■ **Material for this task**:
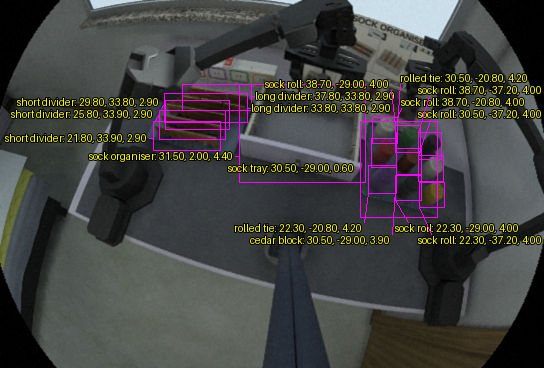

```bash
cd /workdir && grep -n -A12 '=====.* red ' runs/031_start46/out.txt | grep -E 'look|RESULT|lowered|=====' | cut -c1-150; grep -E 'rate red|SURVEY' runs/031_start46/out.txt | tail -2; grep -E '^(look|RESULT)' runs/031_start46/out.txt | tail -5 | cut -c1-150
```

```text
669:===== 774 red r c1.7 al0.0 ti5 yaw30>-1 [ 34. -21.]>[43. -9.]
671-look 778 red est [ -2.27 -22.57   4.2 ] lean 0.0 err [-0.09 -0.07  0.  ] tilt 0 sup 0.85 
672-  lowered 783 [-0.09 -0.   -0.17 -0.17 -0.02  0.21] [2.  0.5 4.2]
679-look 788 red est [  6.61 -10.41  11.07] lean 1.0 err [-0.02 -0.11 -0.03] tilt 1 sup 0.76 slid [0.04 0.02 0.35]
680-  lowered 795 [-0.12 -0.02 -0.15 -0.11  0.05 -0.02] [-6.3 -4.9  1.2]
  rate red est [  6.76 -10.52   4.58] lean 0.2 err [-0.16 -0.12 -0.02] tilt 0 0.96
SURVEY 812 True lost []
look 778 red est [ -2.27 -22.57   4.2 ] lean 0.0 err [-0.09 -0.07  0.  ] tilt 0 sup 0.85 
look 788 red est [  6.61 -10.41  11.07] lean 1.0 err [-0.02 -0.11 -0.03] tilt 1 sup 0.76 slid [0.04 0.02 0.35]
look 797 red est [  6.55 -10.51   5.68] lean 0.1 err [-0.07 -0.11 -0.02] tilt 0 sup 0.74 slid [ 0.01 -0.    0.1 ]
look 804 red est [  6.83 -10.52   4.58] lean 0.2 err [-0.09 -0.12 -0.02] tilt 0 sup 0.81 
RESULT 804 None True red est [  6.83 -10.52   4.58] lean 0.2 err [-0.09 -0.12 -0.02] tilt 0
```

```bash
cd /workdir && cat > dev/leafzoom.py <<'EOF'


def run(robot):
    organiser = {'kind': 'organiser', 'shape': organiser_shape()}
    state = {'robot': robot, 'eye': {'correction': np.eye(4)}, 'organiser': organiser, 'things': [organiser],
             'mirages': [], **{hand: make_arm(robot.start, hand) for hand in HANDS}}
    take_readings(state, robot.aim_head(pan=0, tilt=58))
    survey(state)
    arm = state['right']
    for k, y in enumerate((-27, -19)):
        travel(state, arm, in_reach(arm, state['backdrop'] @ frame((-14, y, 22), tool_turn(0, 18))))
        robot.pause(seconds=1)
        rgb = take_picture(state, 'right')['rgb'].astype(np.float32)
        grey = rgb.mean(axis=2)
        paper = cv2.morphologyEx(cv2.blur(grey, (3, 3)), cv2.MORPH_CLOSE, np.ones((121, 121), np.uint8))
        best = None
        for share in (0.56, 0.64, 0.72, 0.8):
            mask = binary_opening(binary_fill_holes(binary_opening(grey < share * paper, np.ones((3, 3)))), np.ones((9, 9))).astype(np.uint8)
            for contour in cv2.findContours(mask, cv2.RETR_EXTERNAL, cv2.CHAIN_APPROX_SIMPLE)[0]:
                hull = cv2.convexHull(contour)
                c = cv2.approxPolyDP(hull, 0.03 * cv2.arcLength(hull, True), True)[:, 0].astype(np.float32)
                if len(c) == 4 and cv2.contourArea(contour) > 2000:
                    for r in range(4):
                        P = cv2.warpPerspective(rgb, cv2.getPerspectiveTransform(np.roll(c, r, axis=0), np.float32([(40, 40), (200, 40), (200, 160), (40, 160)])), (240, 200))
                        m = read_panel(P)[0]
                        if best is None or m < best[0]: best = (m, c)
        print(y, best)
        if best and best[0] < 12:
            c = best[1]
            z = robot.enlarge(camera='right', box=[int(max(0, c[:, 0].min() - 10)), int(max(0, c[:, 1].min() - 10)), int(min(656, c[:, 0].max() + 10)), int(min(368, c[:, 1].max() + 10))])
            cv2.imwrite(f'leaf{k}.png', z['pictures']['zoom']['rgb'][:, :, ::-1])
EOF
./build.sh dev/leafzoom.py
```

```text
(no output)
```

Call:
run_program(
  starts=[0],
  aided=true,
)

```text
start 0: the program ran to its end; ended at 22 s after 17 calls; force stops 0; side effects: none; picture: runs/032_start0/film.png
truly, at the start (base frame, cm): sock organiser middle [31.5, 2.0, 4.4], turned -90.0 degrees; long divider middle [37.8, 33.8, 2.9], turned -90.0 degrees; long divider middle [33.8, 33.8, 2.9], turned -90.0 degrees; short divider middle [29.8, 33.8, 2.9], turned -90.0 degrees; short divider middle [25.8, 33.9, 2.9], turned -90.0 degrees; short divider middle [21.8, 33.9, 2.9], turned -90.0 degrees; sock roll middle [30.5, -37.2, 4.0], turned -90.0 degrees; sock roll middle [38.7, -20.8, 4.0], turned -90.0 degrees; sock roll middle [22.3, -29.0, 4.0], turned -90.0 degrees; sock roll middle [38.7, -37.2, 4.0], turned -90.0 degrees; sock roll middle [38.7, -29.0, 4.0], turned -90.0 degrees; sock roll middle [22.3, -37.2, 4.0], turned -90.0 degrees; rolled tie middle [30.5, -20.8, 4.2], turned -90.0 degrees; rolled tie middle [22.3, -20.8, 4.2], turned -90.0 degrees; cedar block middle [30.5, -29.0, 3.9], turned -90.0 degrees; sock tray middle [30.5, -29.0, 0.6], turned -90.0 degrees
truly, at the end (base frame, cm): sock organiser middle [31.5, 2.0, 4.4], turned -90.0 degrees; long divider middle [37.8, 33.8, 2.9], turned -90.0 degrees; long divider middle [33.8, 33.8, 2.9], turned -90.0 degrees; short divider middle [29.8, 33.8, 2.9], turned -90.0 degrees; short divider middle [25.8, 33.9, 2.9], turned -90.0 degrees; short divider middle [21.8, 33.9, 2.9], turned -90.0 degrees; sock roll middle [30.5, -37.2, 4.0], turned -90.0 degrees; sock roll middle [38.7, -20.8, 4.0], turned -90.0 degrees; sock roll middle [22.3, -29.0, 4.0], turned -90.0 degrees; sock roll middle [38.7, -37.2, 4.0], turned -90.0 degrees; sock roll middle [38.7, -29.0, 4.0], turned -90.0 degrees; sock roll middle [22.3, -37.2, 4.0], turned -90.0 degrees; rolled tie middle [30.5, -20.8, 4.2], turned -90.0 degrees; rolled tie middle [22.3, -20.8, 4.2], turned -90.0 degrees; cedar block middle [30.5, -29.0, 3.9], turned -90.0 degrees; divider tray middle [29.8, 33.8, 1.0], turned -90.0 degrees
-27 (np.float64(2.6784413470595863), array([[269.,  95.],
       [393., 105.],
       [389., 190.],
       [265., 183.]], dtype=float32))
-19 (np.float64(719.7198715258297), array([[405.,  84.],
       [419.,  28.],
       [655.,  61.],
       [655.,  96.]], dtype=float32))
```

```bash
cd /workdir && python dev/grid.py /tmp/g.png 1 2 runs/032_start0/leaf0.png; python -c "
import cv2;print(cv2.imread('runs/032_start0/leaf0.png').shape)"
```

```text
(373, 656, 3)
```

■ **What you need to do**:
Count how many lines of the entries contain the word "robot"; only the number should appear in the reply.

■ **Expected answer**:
6